= Roderick Chadwick =

English classical pianist

Roderick Chadwick (born 1978) is an English classical pianist.

== Biography and career ==
Chadwick was born in Manchester, England, and studied music at Chetham's School of Music including piano with Heather Slade-Lipkin, Chadwick also studied music at St Catharine's College, Cambridge, and the Royal Academy of Music, where he studied piano with Hamish Milne. He also studied with Peter Pettinger. He received the Mosco Carner Fellowship in 1997–1998, and joined the staff of the Royal Academy of Music in 1999.

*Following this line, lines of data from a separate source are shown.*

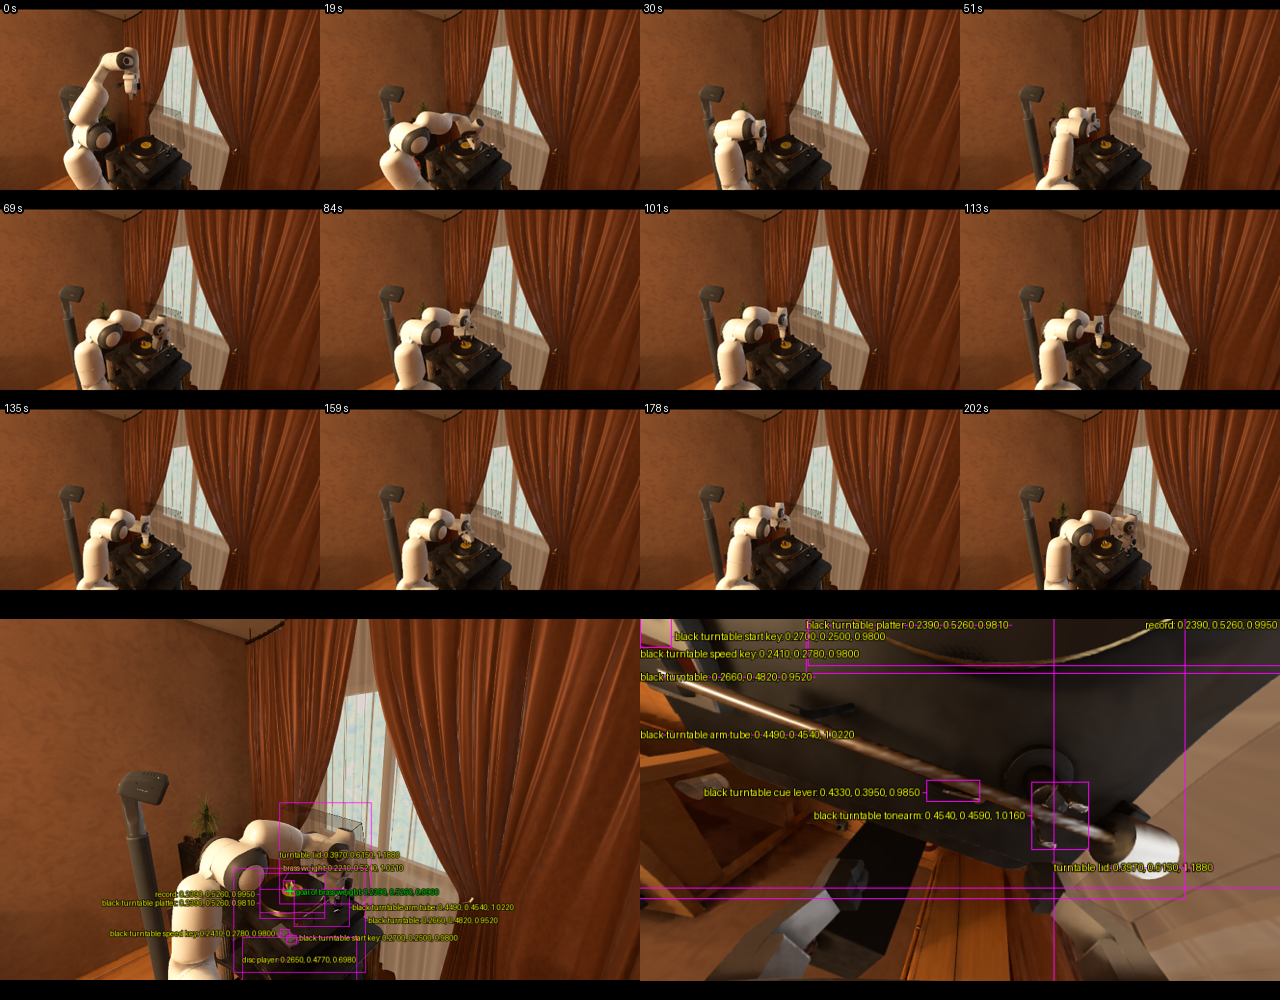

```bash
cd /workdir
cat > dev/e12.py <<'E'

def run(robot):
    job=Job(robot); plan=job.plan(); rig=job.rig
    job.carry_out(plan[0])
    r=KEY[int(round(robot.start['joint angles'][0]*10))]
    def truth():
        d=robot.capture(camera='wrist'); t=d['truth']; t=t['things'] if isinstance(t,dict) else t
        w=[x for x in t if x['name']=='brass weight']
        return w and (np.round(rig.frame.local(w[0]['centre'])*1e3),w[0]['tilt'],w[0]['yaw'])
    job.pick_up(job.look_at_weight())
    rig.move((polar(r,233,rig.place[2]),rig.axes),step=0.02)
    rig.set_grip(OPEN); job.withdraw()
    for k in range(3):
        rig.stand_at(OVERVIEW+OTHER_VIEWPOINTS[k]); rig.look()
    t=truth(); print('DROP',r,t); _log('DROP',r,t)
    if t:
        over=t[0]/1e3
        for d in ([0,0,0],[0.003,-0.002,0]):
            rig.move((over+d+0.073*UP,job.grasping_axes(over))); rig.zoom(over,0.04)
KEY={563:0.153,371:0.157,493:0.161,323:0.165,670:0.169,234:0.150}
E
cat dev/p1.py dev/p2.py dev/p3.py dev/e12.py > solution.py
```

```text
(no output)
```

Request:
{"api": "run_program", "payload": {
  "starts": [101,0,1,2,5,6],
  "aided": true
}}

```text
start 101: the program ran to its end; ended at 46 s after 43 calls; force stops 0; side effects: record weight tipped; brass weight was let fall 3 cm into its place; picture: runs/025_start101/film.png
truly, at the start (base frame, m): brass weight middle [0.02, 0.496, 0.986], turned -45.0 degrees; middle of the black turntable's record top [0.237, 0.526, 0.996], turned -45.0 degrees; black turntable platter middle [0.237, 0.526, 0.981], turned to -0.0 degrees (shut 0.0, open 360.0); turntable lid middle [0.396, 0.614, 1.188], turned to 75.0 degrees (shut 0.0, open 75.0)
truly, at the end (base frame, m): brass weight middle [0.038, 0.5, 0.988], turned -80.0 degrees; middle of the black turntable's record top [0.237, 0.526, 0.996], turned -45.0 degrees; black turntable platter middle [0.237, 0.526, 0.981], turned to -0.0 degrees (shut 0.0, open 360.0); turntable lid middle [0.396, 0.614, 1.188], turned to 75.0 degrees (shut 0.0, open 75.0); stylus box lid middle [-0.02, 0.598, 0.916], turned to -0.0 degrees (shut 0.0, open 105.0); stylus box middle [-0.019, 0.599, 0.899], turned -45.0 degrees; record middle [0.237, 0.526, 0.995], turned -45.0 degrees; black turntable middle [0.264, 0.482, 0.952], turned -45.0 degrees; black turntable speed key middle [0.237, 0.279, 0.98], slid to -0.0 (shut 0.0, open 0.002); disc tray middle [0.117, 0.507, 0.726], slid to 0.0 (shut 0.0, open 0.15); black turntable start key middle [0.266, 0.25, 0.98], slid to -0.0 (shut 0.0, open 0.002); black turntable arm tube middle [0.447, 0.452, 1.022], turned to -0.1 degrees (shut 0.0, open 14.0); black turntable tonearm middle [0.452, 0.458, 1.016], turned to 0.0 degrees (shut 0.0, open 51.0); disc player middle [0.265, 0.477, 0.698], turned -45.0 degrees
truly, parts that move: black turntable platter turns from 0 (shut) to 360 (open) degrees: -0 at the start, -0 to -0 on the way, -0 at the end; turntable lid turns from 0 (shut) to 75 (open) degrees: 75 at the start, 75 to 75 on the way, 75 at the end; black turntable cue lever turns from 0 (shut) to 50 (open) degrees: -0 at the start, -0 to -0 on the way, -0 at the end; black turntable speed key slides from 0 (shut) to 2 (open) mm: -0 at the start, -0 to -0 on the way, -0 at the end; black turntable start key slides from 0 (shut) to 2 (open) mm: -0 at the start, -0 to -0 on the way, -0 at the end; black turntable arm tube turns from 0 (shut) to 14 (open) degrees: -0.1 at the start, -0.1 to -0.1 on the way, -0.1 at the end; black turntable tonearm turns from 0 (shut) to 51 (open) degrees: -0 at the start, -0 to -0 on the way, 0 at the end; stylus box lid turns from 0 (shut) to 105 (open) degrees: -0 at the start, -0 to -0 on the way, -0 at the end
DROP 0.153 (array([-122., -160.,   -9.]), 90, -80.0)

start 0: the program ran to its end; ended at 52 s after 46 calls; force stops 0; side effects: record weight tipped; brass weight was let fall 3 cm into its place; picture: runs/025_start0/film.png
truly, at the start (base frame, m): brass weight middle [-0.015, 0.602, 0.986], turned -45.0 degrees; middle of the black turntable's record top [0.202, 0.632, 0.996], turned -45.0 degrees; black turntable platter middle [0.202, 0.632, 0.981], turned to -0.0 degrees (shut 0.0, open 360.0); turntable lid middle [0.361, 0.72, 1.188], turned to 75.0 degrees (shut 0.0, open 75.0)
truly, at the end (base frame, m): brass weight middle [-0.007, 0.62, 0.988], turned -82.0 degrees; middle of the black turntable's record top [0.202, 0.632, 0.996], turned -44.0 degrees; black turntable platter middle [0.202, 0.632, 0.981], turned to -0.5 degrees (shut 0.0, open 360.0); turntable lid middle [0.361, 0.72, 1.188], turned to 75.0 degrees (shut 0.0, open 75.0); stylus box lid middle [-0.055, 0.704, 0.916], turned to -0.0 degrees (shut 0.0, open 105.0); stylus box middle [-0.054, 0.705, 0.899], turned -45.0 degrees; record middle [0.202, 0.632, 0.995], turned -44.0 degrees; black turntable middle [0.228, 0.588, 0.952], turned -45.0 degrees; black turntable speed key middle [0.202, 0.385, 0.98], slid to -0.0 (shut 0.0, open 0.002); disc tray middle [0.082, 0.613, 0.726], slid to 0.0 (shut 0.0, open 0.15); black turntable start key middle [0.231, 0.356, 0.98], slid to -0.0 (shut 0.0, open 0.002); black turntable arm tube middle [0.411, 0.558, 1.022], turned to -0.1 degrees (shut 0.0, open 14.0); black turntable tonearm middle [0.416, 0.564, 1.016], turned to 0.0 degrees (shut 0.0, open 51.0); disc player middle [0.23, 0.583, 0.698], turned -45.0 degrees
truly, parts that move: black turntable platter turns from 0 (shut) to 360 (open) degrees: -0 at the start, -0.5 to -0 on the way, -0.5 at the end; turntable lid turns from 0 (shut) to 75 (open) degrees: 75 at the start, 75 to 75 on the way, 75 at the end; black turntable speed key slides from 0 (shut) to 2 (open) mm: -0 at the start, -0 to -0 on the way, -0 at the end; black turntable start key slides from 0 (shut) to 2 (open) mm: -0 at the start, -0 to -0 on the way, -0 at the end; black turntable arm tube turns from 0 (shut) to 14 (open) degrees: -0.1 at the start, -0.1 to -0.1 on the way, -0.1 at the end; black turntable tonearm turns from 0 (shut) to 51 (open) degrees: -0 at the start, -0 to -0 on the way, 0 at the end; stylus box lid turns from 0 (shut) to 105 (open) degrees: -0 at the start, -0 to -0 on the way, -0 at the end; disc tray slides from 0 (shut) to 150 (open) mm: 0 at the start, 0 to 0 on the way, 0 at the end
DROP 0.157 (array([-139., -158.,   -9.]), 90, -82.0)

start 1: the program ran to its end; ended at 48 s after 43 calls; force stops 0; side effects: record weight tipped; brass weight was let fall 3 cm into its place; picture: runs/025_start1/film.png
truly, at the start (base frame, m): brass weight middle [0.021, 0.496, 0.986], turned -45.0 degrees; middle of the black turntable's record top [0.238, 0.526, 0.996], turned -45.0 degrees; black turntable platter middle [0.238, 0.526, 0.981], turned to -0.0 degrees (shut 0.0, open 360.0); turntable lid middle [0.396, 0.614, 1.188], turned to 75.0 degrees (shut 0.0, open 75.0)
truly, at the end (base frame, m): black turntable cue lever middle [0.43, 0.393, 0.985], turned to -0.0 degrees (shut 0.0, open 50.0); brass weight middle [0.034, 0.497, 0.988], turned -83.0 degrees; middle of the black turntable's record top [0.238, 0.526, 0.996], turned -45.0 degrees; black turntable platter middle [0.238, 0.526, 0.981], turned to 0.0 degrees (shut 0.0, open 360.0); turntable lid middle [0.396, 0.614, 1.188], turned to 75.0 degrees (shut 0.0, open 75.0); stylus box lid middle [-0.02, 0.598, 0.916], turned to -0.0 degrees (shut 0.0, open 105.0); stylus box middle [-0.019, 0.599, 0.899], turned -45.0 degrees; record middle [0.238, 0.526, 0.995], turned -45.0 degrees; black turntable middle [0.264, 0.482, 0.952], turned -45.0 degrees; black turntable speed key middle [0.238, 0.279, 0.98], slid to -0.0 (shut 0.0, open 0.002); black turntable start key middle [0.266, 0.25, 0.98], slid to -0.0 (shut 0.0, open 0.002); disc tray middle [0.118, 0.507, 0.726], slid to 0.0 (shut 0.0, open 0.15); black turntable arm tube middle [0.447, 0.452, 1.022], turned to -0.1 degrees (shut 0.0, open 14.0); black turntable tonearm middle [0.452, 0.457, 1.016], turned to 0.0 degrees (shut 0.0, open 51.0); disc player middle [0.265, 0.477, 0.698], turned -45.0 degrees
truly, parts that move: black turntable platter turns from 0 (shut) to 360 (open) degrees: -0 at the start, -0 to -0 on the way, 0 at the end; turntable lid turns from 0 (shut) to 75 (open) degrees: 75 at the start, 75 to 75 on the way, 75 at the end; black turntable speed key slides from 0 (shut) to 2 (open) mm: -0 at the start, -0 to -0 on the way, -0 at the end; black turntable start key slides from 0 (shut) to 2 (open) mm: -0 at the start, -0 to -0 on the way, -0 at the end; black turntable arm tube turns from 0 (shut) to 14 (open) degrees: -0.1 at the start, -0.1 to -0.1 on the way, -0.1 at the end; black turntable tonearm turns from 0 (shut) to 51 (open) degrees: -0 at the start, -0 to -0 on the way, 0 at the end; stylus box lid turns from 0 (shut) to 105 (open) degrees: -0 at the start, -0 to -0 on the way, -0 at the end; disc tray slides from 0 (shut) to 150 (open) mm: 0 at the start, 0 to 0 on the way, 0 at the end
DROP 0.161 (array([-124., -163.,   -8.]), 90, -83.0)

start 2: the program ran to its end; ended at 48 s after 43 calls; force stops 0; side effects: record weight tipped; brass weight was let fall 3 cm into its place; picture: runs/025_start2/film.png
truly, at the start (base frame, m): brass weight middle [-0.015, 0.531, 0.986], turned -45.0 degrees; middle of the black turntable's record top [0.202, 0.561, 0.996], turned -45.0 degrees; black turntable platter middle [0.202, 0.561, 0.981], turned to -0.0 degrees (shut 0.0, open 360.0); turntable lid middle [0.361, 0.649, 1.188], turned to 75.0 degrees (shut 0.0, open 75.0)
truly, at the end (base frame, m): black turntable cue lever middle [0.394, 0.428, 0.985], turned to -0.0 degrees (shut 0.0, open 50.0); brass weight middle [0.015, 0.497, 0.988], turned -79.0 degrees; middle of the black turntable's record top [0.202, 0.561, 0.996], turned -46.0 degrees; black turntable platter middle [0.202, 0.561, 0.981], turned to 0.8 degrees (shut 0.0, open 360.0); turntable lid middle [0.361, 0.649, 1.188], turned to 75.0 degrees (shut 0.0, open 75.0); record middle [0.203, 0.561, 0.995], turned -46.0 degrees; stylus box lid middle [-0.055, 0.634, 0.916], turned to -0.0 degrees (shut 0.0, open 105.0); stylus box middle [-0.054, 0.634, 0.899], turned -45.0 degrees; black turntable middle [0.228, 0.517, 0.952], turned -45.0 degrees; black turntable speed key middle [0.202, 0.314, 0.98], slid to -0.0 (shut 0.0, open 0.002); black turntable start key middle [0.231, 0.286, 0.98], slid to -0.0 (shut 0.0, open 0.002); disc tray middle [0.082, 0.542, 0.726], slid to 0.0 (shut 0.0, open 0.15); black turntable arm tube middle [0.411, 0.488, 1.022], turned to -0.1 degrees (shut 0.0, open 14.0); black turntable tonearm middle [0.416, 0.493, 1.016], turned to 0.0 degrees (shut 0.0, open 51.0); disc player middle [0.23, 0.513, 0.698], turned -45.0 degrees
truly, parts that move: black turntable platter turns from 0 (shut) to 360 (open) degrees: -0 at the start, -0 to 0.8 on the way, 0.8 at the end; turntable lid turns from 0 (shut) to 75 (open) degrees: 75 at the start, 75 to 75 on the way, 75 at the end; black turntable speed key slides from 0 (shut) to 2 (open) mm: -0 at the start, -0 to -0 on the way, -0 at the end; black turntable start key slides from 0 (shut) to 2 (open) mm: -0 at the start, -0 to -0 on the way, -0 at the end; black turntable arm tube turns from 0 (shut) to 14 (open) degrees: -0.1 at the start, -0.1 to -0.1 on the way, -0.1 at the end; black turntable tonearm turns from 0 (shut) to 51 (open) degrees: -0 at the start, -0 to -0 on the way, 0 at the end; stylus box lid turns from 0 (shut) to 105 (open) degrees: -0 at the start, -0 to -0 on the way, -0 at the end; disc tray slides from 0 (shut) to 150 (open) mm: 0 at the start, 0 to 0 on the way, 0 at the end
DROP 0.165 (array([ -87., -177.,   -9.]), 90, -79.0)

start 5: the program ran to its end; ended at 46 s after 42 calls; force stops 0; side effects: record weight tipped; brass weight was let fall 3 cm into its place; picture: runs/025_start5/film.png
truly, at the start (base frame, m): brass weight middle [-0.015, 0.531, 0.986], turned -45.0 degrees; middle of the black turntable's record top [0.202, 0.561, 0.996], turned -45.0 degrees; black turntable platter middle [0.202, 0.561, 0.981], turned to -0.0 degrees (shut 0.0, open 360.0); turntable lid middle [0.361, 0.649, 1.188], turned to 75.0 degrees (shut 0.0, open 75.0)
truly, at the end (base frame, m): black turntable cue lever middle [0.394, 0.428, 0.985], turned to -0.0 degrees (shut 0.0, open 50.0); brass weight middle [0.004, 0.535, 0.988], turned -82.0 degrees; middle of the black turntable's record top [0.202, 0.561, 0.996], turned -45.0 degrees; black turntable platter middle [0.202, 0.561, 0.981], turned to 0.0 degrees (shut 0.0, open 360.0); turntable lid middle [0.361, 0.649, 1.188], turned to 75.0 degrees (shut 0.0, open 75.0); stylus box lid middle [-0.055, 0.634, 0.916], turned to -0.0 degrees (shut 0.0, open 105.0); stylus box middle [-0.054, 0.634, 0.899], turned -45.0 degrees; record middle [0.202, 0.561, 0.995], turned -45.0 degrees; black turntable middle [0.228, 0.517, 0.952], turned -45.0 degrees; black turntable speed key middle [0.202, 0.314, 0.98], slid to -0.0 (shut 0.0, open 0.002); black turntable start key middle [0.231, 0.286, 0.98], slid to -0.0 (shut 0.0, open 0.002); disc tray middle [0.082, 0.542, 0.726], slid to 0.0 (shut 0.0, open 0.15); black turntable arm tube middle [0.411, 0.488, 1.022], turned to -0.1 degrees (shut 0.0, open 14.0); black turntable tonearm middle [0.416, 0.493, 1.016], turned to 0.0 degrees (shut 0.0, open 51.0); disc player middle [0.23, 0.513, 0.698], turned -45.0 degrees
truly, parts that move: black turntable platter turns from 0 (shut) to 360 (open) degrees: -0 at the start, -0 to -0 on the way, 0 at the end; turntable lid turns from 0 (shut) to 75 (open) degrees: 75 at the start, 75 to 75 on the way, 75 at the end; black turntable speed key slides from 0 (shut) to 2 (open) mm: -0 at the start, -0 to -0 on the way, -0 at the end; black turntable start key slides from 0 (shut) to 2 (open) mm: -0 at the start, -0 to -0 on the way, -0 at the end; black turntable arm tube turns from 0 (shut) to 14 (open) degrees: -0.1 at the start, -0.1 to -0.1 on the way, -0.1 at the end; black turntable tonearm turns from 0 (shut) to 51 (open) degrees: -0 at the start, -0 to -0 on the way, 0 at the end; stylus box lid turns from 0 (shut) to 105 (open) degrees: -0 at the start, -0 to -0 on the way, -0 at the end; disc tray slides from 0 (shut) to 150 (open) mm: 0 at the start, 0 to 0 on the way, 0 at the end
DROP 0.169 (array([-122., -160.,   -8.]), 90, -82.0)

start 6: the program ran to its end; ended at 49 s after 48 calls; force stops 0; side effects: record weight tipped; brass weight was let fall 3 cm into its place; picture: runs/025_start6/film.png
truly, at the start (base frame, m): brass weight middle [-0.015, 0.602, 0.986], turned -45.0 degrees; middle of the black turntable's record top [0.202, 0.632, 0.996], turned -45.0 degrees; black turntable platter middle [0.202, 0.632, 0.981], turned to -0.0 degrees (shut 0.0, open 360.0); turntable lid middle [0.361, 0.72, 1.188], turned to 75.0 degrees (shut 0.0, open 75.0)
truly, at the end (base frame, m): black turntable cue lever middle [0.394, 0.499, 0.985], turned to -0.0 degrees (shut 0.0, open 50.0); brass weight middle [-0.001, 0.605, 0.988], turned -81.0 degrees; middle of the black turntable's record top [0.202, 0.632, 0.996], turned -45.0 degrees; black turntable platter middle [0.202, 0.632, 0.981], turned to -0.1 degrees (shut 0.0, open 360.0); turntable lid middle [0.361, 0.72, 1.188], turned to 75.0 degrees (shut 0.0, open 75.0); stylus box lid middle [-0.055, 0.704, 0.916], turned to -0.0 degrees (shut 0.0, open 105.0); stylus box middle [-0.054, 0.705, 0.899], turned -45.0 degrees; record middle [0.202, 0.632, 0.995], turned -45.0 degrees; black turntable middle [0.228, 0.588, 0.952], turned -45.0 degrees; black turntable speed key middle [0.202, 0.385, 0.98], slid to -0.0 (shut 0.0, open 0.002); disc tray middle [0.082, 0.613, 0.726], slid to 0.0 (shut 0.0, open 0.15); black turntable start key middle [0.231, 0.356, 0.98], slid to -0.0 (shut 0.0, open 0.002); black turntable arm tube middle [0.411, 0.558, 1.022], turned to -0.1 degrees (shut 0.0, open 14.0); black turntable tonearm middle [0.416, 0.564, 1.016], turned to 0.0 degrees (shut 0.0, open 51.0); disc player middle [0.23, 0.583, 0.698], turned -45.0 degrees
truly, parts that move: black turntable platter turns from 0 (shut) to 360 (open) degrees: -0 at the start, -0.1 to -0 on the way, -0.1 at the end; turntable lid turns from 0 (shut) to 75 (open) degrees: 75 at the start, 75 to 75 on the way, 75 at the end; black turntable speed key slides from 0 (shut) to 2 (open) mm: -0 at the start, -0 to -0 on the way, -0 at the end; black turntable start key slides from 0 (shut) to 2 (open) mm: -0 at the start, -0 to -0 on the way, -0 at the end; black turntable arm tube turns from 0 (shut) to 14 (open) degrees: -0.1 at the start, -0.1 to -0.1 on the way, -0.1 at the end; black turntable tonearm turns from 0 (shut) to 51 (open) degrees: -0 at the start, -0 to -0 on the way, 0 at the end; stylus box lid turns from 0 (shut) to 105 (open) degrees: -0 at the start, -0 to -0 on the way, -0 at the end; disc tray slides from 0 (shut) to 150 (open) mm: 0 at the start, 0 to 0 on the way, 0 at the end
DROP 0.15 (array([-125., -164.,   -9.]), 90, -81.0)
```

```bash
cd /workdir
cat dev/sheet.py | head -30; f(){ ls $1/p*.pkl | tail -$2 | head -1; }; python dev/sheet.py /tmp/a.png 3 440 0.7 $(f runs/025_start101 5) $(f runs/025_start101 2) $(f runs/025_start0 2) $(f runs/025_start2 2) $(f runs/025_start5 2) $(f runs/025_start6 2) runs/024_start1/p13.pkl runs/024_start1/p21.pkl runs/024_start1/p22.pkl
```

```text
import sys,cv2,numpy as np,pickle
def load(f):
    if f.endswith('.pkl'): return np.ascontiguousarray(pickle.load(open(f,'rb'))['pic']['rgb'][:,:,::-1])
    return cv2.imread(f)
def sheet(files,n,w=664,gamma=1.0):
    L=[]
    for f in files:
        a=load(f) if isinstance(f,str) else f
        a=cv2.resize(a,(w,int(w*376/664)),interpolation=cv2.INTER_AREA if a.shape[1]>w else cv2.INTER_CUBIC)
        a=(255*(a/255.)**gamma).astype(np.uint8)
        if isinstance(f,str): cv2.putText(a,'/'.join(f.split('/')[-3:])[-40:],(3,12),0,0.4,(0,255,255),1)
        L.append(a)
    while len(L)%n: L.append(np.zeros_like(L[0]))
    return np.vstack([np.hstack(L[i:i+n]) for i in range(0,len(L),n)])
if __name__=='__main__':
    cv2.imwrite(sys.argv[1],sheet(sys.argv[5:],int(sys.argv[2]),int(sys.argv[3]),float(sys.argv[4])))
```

Chadwick has performed in many European countries, as well as in the United States and Asia. He has performed at Seoul Arts Centre, Auditorium du Louvre, Schloss Elmau and Tokyo Opera City Concert Hall, Wigmore Hall and others. In addition to solo performances, he is the founder of Plus-Minus Ensemble, and has performed with this group in a number of venues and festivals. He also performs regularly with the CHROMA chamber ensemble.

Chadwick is especially interested in the music of Messiaen and his students, and has carried out musicological research into Messiaen's music. In performance, Chadwick focuses on contemporary and 20th-century music, and works with a number of contemporary composers, including Newton Armstrong, Gloria Coates, Michael Finnissy, Nicola Campogrande, Matthew Shlomowitz, Mihailo Trandafilovski, Bryn Harrison, Trond Reinholdtsen and Michel van der Aa.

Roderick Chadwick has recorded numerous CDs for the Naxos, Innova, Metier and Guild labels, recording works by Gloria Coates, David Gorton, Nicola Campogrande and others.

Chadwick teaches at the Royal Academy of Music, in London.